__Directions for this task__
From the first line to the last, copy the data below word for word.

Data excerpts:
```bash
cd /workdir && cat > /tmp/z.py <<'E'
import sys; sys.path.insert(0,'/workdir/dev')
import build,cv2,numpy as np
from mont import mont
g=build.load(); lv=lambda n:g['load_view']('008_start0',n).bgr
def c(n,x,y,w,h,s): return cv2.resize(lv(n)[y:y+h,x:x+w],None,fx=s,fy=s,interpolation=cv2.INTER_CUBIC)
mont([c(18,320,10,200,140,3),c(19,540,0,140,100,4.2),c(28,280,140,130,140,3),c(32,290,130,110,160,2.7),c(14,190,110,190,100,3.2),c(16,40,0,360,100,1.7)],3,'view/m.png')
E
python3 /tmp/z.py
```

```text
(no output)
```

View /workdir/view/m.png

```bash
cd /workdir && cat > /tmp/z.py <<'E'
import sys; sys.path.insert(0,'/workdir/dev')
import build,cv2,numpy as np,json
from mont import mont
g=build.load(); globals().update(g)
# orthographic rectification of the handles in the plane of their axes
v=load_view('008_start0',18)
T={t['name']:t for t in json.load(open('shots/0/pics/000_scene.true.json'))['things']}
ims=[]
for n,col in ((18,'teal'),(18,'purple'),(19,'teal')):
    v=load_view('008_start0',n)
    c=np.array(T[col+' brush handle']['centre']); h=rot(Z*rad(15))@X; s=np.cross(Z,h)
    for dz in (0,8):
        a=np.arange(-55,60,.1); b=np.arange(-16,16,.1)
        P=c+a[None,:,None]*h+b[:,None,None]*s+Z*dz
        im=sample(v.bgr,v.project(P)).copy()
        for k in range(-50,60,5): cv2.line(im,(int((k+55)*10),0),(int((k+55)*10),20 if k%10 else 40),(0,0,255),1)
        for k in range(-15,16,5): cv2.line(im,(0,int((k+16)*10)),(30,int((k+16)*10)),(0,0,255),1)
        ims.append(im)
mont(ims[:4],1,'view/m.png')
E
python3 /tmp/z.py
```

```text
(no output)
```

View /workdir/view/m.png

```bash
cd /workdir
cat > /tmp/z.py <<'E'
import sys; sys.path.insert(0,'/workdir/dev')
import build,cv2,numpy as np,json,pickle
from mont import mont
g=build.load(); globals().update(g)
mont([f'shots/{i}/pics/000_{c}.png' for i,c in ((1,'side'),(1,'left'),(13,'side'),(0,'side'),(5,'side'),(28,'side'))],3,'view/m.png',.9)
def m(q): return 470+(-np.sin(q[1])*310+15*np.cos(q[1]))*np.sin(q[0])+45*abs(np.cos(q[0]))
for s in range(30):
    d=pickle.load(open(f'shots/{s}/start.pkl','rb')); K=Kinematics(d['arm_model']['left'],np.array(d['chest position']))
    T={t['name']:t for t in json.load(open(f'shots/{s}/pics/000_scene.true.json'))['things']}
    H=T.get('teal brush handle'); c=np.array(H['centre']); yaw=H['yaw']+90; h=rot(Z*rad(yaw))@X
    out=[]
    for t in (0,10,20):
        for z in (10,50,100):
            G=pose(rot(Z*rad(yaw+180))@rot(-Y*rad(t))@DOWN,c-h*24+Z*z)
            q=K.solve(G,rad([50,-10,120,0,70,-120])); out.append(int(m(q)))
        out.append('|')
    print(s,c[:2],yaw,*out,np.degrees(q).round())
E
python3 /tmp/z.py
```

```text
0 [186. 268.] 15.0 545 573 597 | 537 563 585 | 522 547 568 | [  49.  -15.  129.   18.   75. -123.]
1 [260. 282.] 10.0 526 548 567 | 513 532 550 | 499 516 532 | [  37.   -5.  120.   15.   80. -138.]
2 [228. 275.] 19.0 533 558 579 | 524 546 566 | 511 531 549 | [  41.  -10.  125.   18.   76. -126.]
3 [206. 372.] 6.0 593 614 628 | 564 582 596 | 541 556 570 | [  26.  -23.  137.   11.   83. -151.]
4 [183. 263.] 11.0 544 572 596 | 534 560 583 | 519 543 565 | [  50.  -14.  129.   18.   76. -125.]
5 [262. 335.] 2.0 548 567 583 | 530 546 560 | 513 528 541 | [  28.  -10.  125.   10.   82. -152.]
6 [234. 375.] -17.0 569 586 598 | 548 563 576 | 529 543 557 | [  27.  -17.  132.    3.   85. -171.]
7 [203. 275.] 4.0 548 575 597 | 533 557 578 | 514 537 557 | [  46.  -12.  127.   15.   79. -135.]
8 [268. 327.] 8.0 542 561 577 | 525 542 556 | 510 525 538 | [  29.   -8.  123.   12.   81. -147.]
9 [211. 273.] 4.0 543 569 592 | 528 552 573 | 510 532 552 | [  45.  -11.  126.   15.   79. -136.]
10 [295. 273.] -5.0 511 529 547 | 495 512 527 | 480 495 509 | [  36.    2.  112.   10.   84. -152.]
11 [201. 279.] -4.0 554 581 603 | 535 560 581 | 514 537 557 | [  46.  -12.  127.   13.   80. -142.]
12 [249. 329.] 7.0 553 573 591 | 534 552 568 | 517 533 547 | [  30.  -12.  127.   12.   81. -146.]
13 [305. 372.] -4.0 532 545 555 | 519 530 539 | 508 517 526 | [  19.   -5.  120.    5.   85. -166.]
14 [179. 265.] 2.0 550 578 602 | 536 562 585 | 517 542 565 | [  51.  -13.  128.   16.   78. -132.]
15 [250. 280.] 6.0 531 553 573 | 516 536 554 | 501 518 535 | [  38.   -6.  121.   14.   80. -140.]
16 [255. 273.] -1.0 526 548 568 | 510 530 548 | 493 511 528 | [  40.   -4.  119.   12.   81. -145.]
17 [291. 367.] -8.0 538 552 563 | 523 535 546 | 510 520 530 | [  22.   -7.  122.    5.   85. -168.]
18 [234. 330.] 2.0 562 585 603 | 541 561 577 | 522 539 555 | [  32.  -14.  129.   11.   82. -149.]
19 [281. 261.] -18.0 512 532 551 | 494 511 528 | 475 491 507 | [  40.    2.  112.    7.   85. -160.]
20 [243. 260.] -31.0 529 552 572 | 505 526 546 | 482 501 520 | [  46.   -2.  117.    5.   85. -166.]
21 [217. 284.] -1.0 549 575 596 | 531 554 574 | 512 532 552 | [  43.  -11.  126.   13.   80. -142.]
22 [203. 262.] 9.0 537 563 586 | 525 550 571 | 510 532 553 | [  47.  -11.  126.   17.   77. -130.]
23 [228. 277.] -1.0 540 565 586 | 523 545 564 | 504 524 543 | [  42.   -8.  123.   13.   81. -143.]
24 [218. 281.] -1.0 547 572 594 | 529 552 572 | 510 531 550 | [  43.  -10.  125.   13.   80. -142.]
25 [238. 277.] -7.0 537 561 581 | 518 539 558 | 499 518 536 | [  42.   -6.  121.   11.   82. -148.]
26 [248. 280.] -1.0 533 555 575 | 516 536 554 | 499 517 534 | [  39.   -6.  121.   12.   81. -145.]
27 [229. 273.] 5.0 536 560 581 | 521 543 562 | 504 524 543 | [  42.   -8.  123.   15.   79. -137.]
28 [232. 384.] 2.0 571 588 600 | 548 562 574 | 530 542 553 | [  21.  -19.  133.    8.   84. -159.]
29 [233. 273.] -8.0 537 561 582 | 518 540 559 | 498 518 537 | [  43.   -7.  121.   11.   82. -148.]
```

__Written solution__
```bash
cd /workdir && cat > /tmp/z.py <<'E'
import sys; sys.path.insert(0,'/workdir/dev')
import build,cv2,numpy as np
from mont import mont
g=build.load(); lv=lambda n:g['load_view']('008_start0',n).bgr
def c(n,x,y,w,h,s): return cv2.resize(lv(n)[y:y+h,x:x+w],None,fx=s,fy=s,interpolation=cv2.INTER_CUBIC)
mont([c(18,320,10,200,140,3),c(19,540,0,140,100,4.2),c(28,280,140,130,140,3),c(32,290,130,110,160,2.7),c(14,190,110,190,100,3.2),c(16,40,0,360,100,1.7)],3,'view/m.png')
E
python3 /tmp/z.py
```

```text
(no output)
```

View /workdir/view/m.png

```bash
cd /workdir && cat > /tmp/z.py <<'E'
import sys; sys.path.insert(0,'/workdir/dev')
import build,cv2,numpy as np,json
from mont import mont
g=build.load(); globals().update(g)
# orthographic rectification of the handles in the plane of their axes
v=load_view('008_start0',18)
T={t['name']:t for t in json.load(open('shots/0/pics/000_scene.true.json'))['things']}
ims=[]
for n,col in ((18,'teal'),(18,'purple'),(19,'teal')):
    v=load_view('008_start0',n)
    c=np.array(T[col+' brush handle']['centre']); h=rot(Z*rad(15))@X; s=np.cross(Z,h)
    for dz in (0,8):
        a=np.arange(-55,60,.1); b=np.arange(-16,16,.1)
        P=c+a[None,:,None]*h+b[:,None,None]*s+Z*dz
        im=sample(v.bgr,v.project(P)).copy()
        for k in range(-50,60,5): cv2.line(im,(int((k+55)*10),0),(int((k+55)*10),20 if k%10 else 40),(0,0,255),1)
        for k in range(-15,16,5): cv2.line(im,(0,int((k+16)*10)),(30,int((k+16)*10)),(0,0,255),1)
        ims.append(im)
mont(ims[:4],1,'view/m.png')
E
python3 /tmp/z.py
```

```text
(no output)
```

View /workdir/view/m.png

```bash
cd /workdir
cat > /tmp/z.py <<'E'
import sys; sys.path.insert(0,'/workdir/dev')
import build,cv2,numpy as np,json,pickle
from mont import mont
g=build.load(); globals().update(g)
mont([f'shots/{i}/pics/000_{c}.png' for i,c in ((1,'side'),(1,'left'),(13,'side'),(0,'side'),(5,'side'),(28,'side'))],3,'view/m.png',.9)
def m(q): return 470+(-np.sin(q[1])*310+15*np.cos(q[1]))*np.sin(q[0])+45*abs(np.cos(q[0]))
for s in range(30):
    d=pickle.load(open(f'shots/{s}/start.pkl','rb')); K=Kinematics(d['arm_model']['left'],np.array(d['chest position']))
    T={t['name']:t for t in json.load(open(f'shots/{s}/pics/000_scene.true.json'))['things']}
    H=T.get('teal brush handle'); c=np.array(H['centre']); yaw=H['yaw']+90; h=rot(Z*rad(yaw))@X
    out=[]
    for t in (0,10,20):
        for z in (10,50,100):
            G=pose(rot(Z*rad(yaw+180))@rot(-Y*rad(t))@DOWN,c-h*24+Z*z)
            q=K.solve(G,rad([50,-10,120,0,70,-120])); out.append(int(m(q)))
        out.append('|')
    print(s,c[:2],yaw,*out,np.degrees(q).round())
E
python3 /tmp/z.py
```

```text
0 [186. 268.] 15.0 545 573 597 | 537 563 585 | 522 547 568 | [  49.  -15.  129.   18.   75. -123.]
1 [260. 282.] 10.0 526 548 567 | 513 532 550 | 499 516 532 | [  37.   -5.  120.   15.   80. -138.]
2 [228. 275.] 19.0 533 558 579 | 524 546 566 | 511 531 549 | [  41.  -10.  125.   18.   76. -126.]
3 [206. 372.] 6.0 593 614 628 | 564 582 596 | 541 556 570 | [  26.  -23.  137.   11.   83. -151.]
4 [183. 263.] 11.0 544 572 596 | 534 560 583 | 519 543 565 | [  50.  -14.  129.   18.   76. -125.]
5 [262. 335.] 2.0 548 567 583 | 530 546 560 | 513 528 541 | [  28.  -10.  125.   10.   82. -152.]
6 [234. 375.] -17.0 569 586 598 | 548 563 576 | 529 543 557 | [  27.  -17.  132.    3.   85. -171.]
7 [203. 275.] 4.0 548 575 597 | 533 557 578 | 514 537 557 | [  46.  -12.  127.   15.   79. -135.]
8 [268. 327.] 8.0 542 561 577 | 525 542 556 | 510 525 538 | [  29.   -8.  123.   12.   81. -147.]
9 [211. 273.] 4.0 543 569 592 | 528 552 573 | 510 532 552 | [  45.  -11.  126.   15.   79. -136.]
10 [295. 273.] -5.0 511 529 547 | 495 512 527 | 480 495 509 | [  36.    2.  112.   10.   84. -152.]
11 [201. 279.] -4.0 554 581 603 | 535 560 581 | 514 537 557 | [  46.  -12.  127.   13.   80. -142.]
12 [249. 329.] 7.0 553 573 591 | 534 552 568 | 517 533 547 | [  30.  -12.  127.   12.   81. -146.]
13 [305. 372.] -4.0 532 545 555 | 519 530 539 | 508 517 526 | [  19.   -5.  120.    5.   85. -166.]
14 [179. 265.] 2.0 550 578 602 | 536 562 585 | 517 542 565 | [  51.  -13.  128.   16.   78. -132.]
15 [250. 280.] 6.0 531 553 573 | 516 536 554 | 501 518 535 | [  38.   -6.  121.   14.   80. -140.]
16 [255. 273.] -1.0 526 548 568 | 510 530 548 | 493 511 528 | [  40.   -4.  119.   12.   81. -145.]
17 [291. 367.] -8.0 538 552 563 | 523 535 546 | 510 520 530 | [  22.   -7.  122.    5.   85. -168.]
18 [234. 330.] 2.0 562 585 603 | 541 561 577 | 522 539 555 | [  32.  -14.  129.   11.   82. -149.]
19 [281. 261.] -18.0 512 532 551 | 494 511 528 | 475 491 507 | [  40.    2.  112.    7.   85. -160.]
20 [243. 260.] -31.0 529 552 572 | 505 526 546 | 482 501 520 | [  46.   -2.  117.    5.   85. -166.]
21 [217. 284.] -1.0 549 575 596 | 531 554 574 | 512 532 552 | [  43.  -11.  126.   13.   80. -142.]
22 [203. 262.] 9.0 537 563 586 | 525 550 571 | 510 532 553 | [  47.  -11.  126.   17.   77. -130.]
23 [228. 277.] -1.0 540 565 586 | 523 545 564 | 504 524 543 | [  42.   -8.  123.   13.   81. -143.]
24 [218. 281.] -1.0 547 572 594 | 529 552 572 | 510 531 550 | [  43.  -10.  125.   13.   80. -142.]
25 [238. 277.] -7.0 537 561 581 | 518 539 558 | 499 518 536 | [  42.   -6.  121.   11.   82. -148.]
26 [248. 280.] -1.0 533 555 575 | 516 536 554 | 499 517 534 | [  39.   -6.  121.   12.   81. -145.]
27 [229. 273.] 5.0 536 560 581 | 521 543 562 | 504 524 543 | [  42.   -8.  123.   15.   79. -137.]
28 [232. 384.] 2.0 571 588 600 | 548 562 574 | 530 542 553 | [  21.  -19.  133.    8.   84. -159.]
29 [233. 273.] -8.0 537 561 582 | 518 540 559 | 498 518 537 | [  43.   -7.  121.   11.   82. -148.]
```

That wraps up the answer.